ZOETROPE - Juaniyo Arcellana -

Past 8 p.m. on LRT 1 northbound to Monumento on a Friday the trains are usually full, the traditional sardines style coaches, and on Doroteo Jose you get off to walk the access bridge to LRT 2, eastbound to Santolan, Marikina, where a few hundred meters away is the Marian Memorial Chapels on Marcos Highway, Antipolo, site of the wake of Chung Tony, father’s youngest brother and until that fateful Monday last of April, the last surviving male from the original brood of 15 in Gagalangin.

You can hardly recall when last you saw him, perhaps at the posthumous book launch of his elder bro nearly a decade ago, in an upscale bookstore in Makati, the program emceed by a college professor and with some pica-pica on the side. There were readings of excerpts of course, varied reminiscences of the late national artist, one of the speakers who has since also passed to the great beyond. He obliged kin with his laughter, as he did during years of your childhood whenever he came to visit the old homestead in UP Village, on the covered walk leading to the front door the brothers would be talking in the shifting dusk. It was an old Ateneo jacket he had left behind, with the family name printed below the school seal on the left breast side, which you wore occasionally to gatherings, another memento of a time long gone.

You regret not taking time off to attend the wedding of his only daughter Tanya in Guadalupe Viejo in 2006, the singer who wowed the lounge-goers in the metro, but at his wake of wakes his widow Ama hands you a copy of a poem Chung Tony had written for that occasion, in a hillside church where the acoustics could only have been wondrous in the presence of the lord.
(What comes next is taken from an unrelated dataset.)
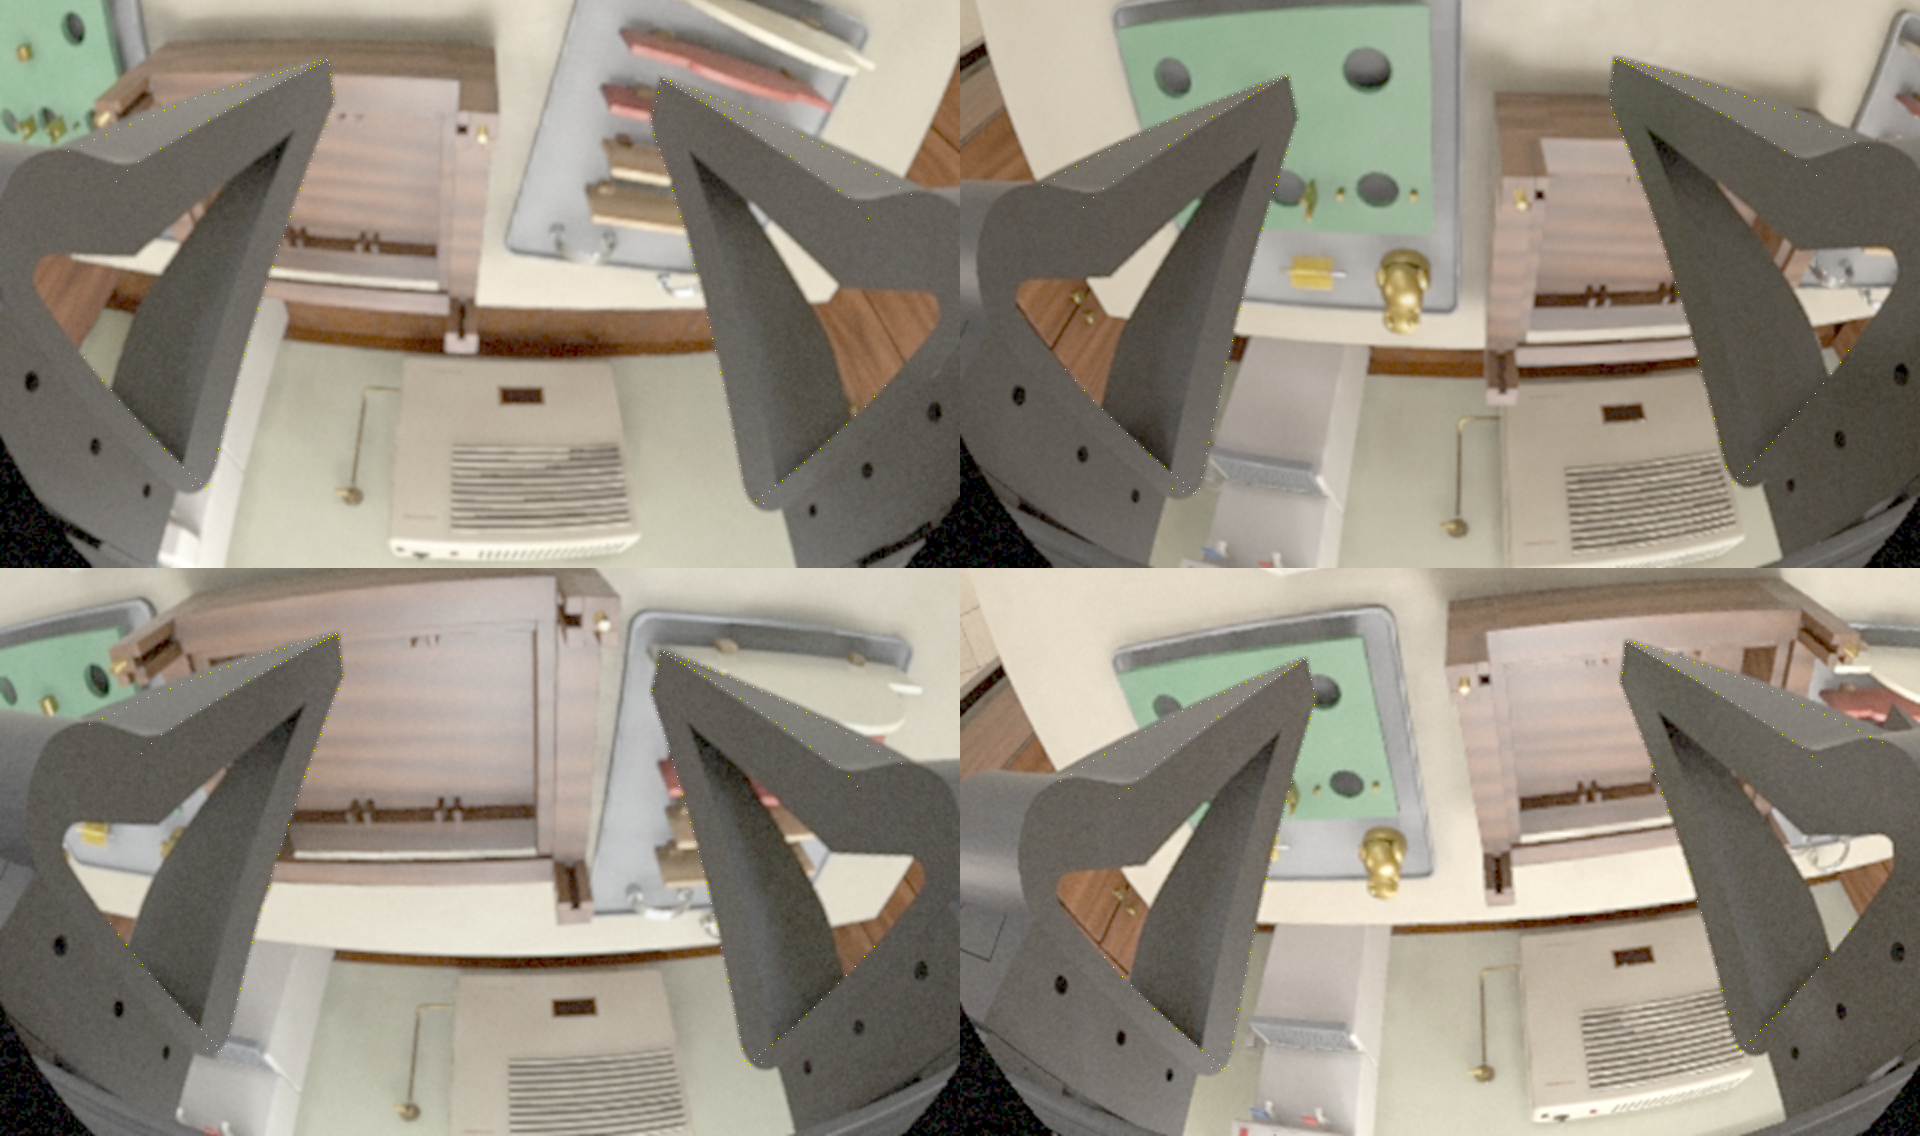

The poem is entitled “Setting Sail”, and here it is:

“As foamy crests and choppy waves buffet your hopeless bows,/ You give each other a preserving tow/ But only love, when boundless, will conquer mighty undertows…/ Swirling powers… As they go…

“Life is more than a pain and challenge… No promises of lucky stars/ Love alone when boundless… Requites untrammeled love…/ And makes all chips we wager… Big or minor ones…/ Love goes far… And it grows…

“Setting sail in the sea of life…/ Say a prayer to see you through/Trusting one another… we pledge a love so true/ Boundless shunning boundaries that guarantee our love/ (as/so) we sail… in the sea of life…”

Tita Ama also shows you a clipping from The STAR, a write-up which has a picture of her unmarried son Ditto, in collaboration with another artist, for it is only recently you learn that Chung Tony’s junior is an architect and interior designer. “Di mo nakita yun, no?” she says.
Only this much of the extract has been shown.